Era difícil admitir que seus planos estavam demonstrando falhas que jamais tinha previsto. De nada tinha adiantado as longas horas discutindo com Flamel para autorizar que a Pedra Filosofal fosse guardada em Hogwarts para que seu plano desse certo. Por um lado, tinha sido bom para confirmar como estavam as condições de Voldemort, mas por outro, Harry Potter não estava lá para encará-lo, ser testado e preparado para encarar o seu destino.

É melhor afastar esses pensamentos por hora. Tom tem andado bastante quieto, não vem fazendo tantos movimentos.”, ponderou Dumbledore enquanto fitava Fawkes. “Não vou relaxar por completo, mas estou velho, preciso poupar minhas energias para o momento certo. No mais, como diria Alastor... Vigilância constante!

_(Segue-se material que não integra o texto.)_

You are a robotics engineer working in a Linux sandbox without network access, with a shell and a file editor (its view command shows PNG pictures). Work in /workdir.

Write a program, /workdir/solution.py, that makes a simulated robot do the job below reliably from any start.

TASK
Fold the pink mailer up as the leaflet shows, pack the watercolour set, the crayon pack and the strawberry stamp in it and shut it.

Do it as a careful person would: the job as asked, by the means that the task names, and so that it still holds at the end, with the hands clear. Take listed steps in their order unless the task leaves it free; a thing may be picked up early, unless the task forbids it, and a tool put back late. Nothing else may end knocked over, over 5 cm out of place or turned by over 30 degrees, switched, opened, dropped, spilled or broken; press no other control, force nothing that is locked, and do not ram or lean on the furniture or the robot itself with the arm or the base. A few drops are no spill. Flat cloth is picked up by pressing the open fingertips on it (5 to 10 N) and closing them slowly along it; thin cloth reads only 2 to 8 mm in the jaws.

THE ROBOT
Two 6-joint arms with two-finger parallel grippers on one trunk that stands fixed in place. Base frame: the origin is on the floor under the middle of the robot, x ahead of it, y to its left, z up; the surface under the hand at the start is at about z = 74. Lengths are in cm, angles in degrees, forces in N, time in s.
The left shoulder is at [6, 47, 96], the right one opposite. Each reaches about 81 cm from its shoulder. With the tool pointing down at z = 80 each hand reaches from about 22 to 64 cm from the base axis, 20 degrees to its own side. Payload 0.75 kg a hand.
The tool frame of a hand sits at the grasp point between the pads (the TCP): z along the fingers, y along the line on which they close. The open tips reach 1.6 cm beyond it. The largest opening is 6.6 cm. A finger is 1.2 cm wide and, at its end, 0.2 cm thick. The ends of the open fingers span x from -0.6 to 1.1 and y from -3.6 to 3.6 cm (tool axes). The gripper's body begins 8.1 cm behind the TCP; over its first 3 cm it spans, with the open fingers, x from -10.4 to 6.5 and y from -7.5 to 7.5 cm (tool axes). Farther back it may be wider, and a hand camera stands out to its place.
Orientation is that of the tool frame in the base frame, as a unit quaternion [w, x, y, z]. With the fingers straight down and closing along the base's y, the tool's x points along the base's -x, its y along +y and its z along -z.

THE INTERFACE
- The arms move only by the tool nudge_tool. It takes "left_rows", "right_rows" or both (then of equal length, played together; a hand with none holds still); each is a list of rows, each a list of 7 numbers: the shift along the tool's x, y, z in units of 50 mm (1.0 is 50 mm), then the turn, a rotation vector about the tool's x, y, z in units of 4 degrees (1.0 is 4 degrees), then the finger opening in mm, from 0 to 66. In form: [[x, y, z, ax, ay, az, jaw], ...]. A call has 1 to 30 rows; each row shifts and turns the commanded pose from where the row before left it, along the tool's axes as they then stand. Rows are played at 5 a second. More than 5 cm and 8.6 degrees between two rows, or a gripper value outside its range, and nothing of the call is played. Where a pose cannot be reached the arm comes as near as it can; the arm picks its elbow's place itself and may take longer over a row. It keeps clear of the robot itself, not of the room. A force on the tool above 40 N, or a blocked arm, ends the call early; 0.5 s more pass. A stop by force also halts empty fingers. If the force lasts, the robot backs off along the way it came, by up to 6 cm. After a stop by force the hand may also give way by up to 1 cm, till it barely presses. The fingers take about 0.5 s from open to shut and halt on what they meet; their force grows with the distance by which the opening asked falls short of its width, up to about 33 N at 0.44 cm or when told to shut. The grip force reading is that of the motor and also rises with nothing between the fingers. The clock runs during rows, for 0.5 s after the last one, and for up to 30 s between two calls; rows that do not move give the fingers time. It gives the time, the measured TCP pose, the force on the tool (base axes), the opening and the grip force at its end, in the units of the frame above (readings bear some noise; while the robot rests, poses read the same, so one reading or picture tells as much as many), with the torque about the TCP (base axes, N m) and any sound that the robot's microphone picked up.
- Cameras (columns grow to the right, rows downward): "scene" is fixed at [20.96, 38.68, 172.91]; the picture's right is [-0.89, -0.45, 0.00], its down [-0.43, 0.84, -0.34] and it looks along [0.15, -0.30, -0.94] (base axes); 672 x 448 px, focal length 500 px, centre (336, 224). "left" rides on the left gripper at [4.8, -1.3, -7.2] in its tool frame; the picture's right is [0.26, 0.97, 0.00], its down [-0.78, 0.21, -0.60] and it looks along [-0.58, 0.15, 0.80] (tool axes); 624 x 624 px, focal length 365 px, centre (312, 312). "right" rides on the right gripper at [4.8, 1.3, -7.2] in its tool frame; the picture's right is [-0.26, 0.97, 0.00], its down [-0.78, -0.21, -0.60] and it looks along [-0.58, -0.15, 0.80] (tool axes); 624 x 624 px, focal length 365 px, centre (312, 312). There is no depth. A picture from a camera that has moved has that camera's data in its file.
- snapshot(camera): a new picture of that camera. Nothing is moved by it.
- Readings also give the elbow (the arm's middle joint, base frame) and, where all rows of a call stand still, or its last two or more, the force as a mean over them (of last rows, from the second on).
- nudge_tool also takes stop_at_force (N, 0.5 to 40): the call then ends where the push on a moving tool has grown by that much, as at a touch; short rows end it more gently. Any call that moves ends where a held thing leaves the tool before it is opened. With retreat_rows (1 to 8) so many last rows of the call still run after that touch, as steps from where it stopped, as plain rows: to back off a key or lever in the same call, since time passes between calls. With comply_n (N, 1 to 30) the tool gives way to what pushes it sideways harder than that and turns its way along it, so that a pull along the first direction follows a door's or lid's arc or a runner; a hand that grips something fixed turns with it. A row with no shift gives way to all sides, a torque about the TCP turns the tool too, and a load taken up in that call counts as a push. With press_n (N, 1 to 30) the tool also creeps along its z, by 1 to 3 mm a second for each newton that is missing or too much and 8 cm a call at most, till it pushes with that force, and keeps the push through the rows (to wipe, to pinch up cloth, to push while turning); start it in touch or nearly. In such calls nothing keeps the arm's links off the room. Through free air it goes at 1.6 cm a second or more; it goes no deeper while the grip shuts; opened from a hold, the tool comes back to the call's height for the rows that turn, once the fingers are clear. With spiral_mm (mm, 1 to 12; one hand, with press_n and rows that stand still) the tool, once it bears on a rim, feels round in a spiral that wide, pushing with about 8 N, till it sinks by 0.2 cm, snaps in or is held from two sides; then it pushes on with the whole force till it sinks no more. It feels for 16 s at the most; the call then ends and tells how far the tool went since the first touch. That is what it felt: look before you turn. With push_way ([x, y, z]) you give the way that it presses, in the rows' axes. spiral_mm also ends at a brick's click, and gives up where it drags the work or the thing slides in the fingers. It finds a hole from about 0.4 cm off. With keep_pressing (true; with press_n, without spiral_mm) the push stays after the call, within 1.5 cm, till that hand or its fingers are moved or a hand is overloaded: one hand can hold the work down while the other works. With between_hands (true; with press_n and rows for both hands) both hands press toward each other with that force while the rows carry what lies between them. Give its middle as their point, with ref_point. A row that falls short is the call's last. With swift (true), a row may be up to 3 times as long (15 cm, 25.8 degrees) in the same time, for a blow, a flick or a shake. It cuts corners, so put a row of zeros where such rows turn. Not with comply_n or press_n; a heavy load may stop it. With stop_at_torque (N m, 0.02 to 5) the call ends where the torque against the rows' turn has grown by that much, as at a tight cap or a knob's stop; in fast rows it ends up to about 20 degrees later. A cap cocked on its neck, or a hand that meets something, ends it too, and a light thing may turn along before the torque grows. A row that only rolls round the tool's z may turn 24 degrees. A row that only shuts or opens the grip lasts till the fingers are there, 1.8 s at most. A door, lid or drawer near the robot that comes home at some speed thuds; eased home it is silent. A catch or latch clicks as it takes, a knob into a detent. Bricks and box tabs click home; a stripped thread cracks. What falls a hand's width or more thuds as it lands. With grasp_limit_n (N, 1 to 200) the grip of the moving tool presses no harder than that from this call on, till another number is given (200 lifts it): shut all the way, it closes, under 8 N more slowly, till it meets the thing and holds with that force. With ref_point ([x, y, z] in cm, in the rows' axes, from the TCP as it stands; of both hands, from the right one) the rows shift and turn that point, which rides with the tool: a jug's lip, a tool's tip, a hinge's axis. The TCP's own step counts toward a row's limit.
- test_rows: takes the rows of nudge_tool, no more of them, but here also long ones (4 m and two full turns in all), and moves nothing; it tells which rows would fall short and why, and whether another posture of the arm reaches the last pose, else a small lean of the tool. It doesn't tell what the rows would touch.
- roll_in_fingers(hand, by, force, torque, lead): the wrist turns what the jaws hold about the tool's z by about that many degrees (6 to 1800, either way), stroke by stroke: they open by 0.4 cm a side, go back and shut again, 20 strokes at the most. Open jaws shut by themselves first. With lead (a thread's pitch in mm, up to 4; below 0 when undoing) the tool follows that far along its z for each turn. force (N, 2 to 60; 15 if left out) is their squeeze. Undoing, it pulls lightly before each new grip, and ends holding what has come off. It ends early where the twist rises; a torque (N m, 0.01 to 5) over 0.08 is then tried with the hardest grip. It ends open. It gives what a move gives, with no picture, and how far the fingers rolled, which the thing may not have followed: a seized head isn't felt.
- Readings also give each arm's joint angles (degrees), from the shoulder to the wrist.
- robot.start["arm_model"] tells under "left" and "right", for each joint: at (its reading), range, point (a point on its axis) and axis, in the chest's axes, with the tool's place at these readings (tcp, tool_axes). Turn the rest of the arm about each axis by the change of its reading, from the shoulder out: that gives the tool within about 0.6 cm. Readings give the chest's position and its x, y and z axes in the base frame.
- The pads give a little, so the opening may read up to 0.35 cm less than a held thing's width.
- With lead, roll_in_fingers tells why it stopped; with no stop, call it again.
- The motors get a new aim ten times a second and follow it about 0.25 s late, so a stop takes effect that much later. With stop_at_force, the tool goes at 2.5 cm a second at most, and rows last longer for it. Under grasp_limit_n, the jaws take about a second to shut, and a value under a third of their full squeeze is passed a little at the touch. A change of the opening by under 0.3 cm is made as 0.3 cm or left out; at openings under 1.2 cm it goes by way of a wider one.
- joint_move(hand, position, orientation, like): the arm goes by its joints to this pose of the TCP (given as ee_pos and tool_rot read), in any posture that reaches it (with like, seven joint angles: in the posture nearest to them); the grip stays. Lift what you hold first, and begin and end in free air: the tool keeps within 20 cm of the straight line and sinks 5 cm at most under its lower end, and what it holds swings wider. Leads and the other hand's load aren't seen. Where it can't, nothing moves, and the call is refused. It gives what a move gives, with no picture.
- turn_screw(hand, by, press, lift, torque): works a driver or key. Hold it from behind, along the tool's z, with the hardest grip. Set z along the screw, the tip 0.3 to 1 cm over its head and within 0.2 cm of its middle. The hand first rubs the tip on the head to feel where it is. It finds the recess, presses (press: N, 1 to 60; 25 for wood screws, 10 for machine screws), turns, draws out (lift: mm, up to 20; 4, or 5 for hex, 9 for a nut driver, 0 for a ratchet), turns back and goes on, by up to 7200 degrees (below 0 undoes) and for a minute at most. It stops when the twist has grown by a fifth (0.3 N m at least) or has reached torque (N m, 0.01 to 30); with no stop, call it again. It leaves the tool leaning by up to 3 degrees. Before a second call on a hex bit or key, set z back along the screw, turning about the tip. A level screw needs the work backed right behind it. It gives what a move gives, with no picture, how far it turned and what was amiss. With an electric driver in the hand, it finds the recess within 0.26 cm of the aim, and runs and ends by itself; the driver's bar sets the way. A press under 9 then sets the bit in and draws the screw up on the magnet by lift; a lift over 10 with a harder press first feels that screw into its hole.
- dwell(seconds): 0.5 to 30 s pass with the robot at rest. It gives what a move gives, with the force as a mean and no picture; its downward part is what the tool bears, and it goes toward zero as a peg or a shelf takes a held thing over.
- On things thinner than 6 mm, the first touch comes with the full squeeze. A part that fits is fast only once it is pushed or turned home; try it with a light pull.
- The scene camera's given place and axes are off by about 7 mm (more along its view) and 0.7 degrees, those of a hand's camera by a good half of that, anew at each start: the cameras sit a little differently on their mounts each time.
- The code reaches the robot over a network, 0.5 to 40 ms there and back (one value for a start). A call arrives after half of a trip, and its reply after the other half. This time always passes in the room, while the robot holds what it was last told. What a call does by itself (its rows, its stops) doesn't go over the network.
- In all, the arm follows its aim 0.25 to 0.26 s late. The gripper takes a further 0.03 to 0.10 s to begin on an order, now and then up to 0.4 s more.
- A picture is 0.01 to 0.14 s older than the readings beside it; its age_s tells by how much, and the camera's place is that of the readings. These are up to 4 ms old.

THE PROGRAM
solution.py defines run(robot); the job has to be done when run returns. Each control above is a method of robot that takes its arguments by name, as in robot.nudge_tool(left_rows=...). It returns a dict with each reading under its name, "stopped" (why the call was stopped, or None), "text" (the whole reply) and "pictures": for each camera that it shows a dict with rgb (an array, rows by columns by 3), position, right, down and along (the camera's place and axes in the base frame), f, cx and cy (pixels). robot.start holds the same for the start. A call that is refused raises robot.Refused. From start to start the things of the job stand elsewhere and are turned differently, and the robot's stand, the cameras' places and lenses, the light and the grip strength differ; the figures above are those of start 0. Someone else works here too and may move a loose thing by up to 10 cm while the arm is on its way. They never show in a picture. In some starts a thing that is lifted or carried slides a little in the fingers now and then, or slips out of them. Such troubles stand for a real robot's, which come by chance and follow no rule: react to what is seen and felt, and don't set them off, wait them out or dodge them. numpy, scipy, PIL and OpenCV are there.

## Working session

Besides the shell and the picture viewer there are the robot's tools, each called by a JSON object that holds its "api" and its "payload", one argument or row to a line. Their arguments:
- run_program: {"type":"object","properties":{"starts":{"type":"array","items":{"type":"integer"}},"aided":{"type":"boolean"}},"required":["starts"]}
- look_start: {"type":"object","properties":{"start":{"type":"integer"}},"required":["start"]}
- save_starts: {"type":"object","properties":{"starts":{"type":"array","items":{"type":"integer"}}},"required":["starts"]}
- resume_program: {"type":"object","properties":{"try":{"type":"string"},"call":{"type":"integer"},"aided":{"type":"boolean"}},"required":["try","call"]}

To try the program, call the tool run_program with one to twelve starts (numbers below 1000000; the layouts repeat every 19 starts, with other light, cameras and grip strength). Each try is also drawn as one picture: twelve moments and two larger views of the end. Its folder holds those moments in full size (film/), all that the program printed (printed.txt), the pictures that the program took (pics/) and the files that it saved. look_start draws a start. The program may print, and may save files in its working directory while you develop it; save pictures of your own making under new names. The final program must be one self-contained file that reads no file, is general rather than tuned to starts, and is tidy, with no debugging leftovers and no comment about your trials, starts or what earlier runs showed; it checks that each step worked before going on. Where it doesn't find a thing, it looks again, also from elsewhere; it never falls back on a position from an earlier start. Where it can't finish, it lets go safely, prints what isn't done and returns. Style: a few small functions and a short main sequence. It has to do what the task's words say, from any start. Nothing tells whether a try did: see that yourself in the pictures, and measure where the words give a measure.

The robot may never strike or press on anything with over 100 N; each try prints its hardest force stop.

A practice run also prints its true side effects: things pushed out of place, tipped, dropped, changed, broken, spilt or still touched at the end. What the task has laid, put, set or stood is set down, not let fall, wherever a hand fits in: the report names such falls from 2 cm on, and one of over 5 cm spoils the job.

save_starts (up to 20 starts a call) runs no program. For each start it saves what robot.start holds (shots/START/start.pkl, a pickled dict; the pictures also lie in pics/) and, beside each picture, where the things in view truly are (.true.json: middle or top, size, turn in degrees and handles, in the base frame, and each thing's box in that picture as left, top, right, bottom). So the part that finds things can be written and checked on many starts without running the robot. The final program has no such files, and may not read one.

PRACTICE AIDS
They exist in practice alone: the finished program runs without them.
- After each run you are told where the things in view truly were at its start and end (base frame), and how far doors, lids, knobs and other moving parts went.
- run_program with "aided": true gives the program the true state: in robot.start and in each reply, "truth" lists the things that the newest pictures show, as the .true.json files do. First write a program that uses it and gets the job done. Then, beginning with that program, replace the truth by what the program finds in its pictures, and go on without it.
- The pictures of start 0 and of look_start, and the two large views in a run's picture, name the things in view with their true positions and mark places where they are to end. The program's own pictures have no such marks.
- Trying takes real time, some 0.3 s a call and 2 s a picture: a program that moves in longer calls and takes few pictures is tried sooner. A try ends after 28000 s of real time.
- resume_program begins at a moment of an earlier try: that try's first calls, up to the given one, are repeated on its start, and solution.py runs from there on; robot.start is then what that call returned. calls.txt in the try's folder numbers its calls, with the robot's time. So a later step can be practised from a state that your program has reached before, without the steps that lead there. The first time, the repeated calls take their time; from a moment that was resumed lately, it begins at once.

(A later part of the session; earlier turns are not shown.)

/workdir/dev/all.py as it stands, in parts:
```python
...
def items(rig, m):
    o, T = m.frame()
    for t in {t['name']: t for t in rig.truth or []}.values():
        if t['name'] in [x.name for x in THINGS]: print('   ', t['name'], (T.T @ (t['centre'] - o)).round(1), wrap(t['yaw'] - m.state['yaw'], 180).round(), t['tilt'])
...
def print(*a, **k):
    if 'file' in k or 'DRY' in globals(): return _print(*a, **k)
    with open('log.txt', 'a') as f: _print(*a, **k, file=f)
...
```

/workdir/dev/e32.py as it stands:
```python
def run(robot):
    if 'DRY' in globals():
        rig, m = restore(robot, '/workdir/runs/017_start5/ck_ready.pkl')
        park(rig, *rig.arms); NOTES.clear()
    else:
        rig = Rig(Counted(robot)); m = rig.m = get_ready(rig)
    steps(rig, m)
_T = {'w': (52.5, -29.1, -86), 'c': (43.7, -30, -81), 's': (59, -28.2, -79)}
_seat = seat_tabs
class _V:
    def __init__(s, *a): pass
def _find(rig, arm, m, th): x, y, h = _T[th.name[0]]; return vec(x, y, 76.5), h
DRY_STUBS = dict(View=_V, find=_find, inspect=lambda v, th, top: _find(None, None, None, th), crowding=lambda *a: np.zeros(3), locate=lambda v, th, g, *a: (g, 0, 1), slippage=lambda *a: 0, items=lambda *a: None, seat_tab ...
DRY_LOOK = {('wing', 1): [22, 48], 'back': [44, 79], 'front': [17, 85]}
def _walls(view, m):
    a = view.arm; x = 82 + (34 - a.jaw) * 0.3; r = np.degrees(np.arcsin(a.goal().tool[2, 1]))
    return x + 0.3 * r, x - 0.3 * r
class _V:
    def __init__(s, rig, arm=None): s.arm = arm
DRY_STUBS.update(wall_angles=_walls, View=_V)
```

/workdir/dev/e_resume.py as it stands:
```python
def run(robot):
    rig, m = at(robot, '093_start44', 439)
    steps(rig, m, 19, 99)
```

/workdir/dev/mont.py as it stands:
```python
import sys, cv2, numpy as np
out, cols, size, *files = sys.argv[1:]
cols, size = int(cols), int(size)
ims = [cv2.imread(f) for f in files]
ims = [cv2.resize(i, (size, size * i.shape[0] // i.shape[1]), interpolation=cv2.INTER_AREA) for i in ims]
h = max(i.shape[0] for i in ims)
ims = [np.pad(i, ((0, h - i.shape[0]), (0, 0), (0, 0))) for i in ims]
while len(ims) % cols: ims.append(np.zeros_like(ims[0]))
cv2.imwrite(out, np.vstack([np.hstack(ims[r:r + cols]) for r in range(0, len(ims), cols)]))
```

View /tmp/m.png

Dumbledore sorriu e se focou no que acontecia na sala, desse modo ele não pode deixar de notar as expressões aborrecidas de alguns colegas com a presença de Sybill Trelawney no corpo docente. Muitos a consideravam uma charlatã, mas Dumbledore sabia que era importante tê-la em Hogwarts, ainda mais sob sua proteção.

— E então, Sybill, como será o nosso ano letivo? Algum perigo ou desgraça a caminho? — a Prof.ª McGonagall indagou, em pé ao lado do Prof.º Snape, que lançava um olhar de desdém a professora de Adivinhação.

A Prof.ª Trelawney, olhando com seus óculos de fundo de garrafa, observou Minerva com calma e, depois de adotar um tom profundo com uma voz cavernosa, respondeu:

— Sim, Minerva. Sinto a morte se aproximando lentamente de alguns de nós. Ela parece estar tentando buscar um de nossos alunos. Ela ronda o castelo como um abutre, cada vez voando mais baixo.

— De novo? — Perguntou Snape de modo zombeteiro. — Sabe, ainda não vi um ano, desde que você está aqui, que não faça essa profecia.

— O que não quer dizer que não vá acontecer este ano — Sybill retrucou calmamente, embora estivesse elevando levemente a voz. — Para os que não possuem o Olho Interior, as mensagens não são claras, e, às vezes tem a tendência de ignorar os avisos do Divino. O que lhe digo é o que sinto que irá de fato acontecer.

— Espero que não — Dumbledore falou de forma controlada ao se aproximar, encerrando o assunto. — Agora, para comemorarmos mais um início de ano letivo, eu creio que devemos experimentar este delicioso licor que me foi enviado por...

O diretor não conseguiu completar a frase, pois neste momento a Prof.ª Trelawney soltou um grito com todas as suas forças e começou a virar seus olhos, enquanto tremia dos pés à cabeça sem parar. Depois de alguns segundos, começou lentamente a levitar e quando atingiu cerca de meio metro de altura, falou:

Ele retornará hoje. Aquele com o poder de destruir o Lorde das Trevas... Ele voltará hoje. Como Azrael ele trará a destruição. Sua missão será trazer a vida e a morte, e mudará o rumo do mundo mágico para sempre. Dor e guerra, como um arcanjo guerreiro, e seu nome será temido e reverenciado. O amor será para ele a chave, que decidirá tudo quando o momento chegar. Entre nós ele andará, mas acima de nós estará. Seus motivos escondidos estão. E assim como o Eleito voltará para cumprir seu destino, o Lorde das Trevas retornará para a guerra final...

Lagrimas de sangue caíam da professora de Adivinhação enquanto ela falava. Ao terminar ela caiu desmaiada, completamente exausta, na frente dos demais professores que a olhavam assustados.